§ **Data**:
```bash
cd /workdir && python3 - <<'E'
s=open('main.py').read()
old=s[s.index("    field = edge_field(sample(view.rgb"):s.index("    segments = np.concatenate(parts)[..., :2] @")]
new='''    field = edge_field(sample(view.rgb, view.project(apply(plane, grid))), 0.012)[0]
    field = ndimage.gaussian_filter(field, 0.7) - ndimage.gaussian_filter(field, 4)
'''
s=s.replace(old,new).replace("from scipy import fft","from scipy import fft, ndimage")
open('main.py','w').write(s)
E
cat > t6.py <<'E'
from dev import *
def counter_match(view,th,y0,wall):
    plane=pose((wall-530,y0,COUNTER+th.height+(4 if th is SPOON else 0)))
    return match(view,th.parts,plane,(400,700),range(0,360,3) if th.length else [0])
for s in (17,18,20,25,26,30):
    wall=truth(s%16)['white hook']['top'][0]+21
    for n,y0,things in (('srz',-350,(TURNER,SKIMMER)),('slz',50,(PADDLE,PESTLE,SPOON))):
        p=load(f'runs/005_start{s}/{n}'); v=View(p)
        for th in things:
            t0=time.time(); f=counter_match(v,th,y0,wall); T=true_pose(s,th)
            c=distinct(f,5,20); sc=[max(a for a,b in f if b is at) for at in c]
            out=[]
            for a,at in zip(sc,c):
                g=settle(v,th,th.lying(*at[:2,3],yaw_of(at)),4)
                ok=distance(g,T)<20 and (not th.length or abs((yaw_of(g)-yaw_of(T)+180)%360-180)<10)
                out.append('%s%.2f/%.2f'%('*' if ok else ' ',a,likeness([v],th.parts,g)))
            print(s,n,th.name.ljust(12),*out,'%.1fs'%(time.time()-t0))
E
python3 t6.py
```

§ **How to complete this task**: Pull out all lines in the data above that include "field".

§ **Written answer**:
old=s[s.index("    field = edge_field(sample(view.rgb"):s.index("    segments = np.concatenate(parts)[..., :2] @")]
new='''    field = edge_field(sample(view.rgb, view.project(apply(plane, grid))), 0.012)[0]
    field = ndimage.gaussian_filter(field, 0.7) - ndimage.gaussian_filter(field, 4)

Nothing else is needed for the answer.